Wallace may have some value around the league as a top post defender despite his age (37). But the Celtics will not be in the market for an aging center whose casual approach was a concern even when he was surrounded by role models such as Pierce, Ray Allen and Kevin Garnett.
Wallace appeared convinced that he wanted to retire after the Finals but he never filed the paperwork. His $6 million salary came off the Celtics’ books last season. There will be interest in Wallace among title-contending teams with strong coaches, but it may take him the majority of the regular season to get back into playing shape.
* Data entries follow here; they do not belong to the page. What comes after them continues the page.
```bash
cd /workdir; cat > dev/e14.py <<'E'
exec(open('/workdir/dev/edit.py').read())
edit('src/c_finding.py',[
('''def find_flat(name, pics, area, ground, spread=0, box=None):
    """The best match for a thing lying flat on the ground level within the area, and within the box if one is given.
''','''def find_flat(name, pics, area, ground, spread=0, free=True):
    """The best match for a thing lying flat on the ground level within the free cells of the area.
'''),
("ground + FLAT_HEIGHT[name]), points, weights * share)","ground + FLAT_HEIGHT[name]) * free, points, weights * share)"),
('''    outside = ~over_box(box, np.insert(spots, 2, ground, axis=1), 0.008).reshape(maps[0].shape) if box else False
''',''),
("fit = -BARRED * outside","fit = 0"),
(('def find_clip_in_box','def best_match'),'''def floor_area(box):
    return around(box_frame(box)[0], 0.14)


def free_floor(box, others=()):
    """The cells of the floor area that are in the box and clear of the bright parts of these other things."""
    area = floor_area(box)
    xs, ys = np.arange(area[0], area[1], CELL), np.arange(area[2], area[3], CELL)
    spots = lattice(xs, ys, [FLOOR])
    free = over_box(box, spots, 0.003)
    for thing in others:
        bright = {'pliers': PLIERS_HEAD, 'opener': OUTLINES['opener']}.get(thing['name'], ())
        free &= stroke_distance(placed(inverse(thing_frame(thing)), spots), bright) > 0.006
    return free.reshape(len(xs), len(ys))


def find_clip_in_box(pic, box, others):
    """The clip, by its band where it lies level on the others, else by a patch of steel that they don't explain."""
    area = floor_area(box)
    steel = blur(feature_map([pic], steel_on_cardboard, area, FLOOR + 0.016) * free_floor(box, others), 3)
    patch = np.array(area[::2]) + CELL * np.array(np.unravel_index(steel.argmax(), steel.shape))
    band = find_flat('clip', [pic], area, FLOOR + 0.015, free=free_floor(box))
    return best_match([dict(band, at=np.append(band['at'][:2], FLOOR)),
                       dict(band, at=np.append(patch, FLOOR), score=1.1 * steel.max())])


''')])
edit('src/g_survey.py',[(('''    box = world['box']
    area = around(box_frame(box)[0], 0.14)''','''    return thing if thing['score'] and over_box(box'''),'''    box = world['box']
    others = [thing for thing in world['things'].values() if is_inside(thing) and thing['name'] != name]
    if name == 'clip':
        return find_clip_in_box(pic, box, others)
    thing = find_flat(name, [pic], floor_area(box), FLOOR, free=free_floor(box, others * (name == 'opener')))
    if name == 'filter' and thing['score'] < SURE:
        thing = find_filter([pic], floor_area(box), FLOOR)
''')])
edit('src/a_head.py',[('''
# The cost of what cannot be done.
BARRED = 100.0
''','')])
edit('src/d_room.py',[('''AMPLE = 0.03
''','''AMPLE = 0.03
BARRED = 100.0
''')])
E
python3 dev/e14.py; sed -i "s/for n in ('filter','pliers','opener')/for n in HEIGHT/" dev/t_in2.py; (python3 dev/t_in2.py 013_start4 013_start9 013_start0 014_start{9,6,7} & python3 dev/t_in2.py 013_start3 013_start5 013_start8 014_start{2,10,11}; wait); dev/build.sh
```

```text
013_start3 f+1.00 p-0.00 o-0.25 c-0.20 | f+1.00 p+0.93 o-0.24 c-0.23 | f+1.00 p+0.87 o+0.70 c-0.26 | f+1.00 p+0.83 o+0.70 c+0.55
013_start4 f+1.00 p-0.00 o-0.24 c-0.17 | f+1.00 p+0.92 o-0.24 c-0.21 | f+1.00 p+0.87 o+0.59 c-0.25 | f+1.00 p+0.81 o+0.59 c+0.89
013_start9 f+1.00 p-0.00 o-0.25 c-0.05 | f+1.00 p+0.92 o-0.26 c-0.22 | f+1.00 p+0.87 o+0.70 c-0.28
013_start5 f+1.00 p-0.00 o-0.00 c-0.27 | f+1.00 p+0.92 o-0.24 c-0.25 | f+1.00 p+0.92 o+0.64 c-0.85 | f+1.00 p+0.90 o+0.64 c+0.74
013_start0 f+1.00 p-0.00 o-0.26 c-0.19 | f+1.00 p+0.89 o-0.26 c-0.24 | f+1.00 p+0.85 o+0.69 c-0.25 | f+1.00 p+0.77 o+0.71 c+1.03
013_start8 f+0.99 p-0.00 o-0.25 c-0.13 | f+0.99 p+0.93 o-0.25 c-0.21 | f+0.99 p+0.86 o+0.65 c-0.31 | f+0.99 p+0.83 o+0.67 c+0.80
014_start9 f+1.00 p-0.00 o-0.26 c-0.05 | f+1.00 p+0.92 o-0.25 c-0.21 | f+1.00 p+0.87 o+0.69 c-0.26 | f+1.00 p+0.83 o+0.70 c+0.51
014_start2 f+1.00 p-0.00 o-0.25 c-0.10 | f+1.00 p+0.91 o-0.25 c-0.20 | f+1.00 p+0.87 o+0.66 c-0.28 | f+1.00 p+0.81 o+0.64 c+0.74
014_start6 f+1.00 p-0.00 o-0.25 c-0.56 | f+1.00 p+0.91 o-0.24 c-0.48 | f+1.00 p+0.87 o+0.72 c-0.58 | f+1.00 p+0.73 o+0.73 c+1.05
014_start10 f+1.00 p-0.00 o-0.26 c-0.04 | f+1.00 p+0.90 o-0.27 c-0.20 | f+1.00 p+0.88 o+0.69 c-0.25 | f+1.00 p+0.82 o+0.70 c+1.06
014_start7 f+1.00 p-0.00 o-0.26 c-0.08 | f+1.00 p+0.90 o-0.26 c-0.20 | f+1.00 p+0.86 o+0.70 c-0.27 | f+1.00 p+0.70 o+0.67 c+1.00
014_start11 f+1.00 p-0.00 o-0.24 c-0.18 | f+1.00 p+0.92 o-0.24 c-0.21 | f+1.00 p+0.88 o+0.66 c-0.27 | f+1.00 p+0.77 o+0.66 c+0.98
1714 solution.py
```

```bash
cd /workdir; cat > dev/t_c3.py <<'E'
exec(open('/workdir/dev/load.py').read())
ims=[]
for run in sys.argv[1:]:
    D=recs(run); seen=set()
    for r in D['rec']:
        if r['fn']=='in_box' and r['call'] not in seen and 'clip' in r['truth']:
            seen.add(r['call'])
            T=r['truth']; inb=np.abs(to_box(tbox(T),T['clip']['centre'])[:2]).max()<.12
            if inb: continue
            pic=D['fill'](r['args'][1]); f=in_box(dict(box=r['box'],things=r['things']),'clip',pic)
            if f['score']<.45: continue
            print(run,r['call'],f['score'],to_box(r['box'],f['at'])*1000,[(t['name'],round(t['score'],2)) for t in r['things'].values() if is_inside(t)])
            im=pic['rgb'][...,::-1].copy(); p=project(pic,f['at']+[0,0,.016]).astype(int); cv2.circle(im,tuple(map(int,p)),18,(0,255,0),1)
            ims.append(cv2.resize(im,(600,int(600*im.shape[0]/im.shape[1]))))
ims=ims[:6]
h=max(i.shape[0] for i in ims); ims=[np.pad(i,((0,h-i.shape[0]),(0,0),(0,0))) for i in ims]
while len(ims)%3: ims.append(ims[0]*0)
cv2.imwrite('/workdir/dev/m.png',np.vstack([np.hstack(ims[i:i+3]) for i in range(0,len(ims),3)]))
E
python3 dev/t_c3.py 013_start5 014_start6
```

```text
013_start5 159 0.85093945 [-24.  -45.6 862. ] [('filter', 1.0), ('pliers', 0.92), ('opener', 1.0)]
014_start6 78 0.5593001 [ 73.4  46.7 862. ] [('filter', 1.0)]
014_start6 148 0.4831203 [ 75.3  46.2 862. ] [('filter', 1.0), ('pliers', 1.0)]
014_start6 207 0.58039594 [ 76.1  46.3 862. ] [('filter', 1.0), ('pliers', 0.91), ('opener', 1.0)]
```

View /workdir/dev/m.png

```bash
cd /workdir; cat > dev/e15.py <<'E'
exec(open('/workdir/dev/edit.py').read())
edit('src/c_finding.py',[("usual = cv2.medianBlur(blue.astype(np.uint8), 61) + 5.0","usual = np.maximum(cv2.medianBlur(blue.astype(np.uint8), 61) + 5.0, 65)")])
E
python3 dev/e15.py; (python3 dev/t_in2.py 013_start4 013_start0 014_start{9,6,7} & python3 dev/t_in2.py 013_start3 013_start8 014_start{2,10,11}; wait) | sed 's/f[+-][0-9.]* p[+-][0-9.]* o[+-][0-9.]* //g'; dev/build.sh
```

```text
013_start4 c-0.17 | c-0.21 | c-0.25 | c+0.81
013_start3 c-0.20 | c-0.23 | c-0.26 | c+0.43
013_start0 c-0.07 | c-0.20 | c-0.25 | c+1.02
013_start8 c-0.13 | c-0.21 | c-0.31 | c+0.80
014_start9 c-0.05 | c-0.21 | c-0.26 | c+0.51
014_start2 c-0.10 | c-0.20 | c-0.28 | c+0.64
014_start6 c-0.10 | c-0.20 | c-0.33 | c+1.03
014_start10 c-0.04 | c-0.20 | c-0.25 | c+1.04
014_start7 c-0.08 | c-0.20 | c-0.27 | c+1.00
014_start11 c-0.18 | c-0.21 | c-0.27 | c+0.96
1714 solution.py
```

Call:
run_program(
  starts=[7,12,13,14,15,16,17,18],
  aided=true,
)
Good news for the Raptors and center Aaron Gray, who missed the first two weeks of the season after a heart abnormality was detected. Gray underwent a procedure to correct the issue and will return in two weeks . . . Word out of the NBADL showcase was that Antoine Walker is out of shape and not close to a return to the NBA. The former Celtic returned for a second stint with Idaho and was averaging 10.8 points and shooting 34.4 percent through 14 games. Walker, 35, last played in the NBA in 2007-08 with the Timberwolves. In the opening game of the showcase, before NBA scouts looking for roster additions, he finished 1 for 8 with 7 points in 30 minutes . . . Orlando’s Dwight Howard, who attempted an NBA-record 39 free throws in a win over Golden State Thursday, still maintains a desire to be traded. He said he wants to move to the Nets, Mavericks, or Lakers but expects to be with the Magic through the All-Star Game, which happens to be in Orlando. The trade deadline has been pushed back to March 15 because of the lockout, so the Magic could wait for the market to develop. Howard can opt out of his contract this summer and become an unrestricted free agent . . . Glen “Big Baby’’ Davis got into an exchange with an autograph seeker in Portland as he breezed by a group walking to the locker room after warmups. Davis reportedly pointed out his new four-year, $26 million contract with Orlando during the exchange with the fan. If you recall, Davis was fined $25,000 for screaming an obscenity at a fan in Detroit after the fan made constant fun of his weight.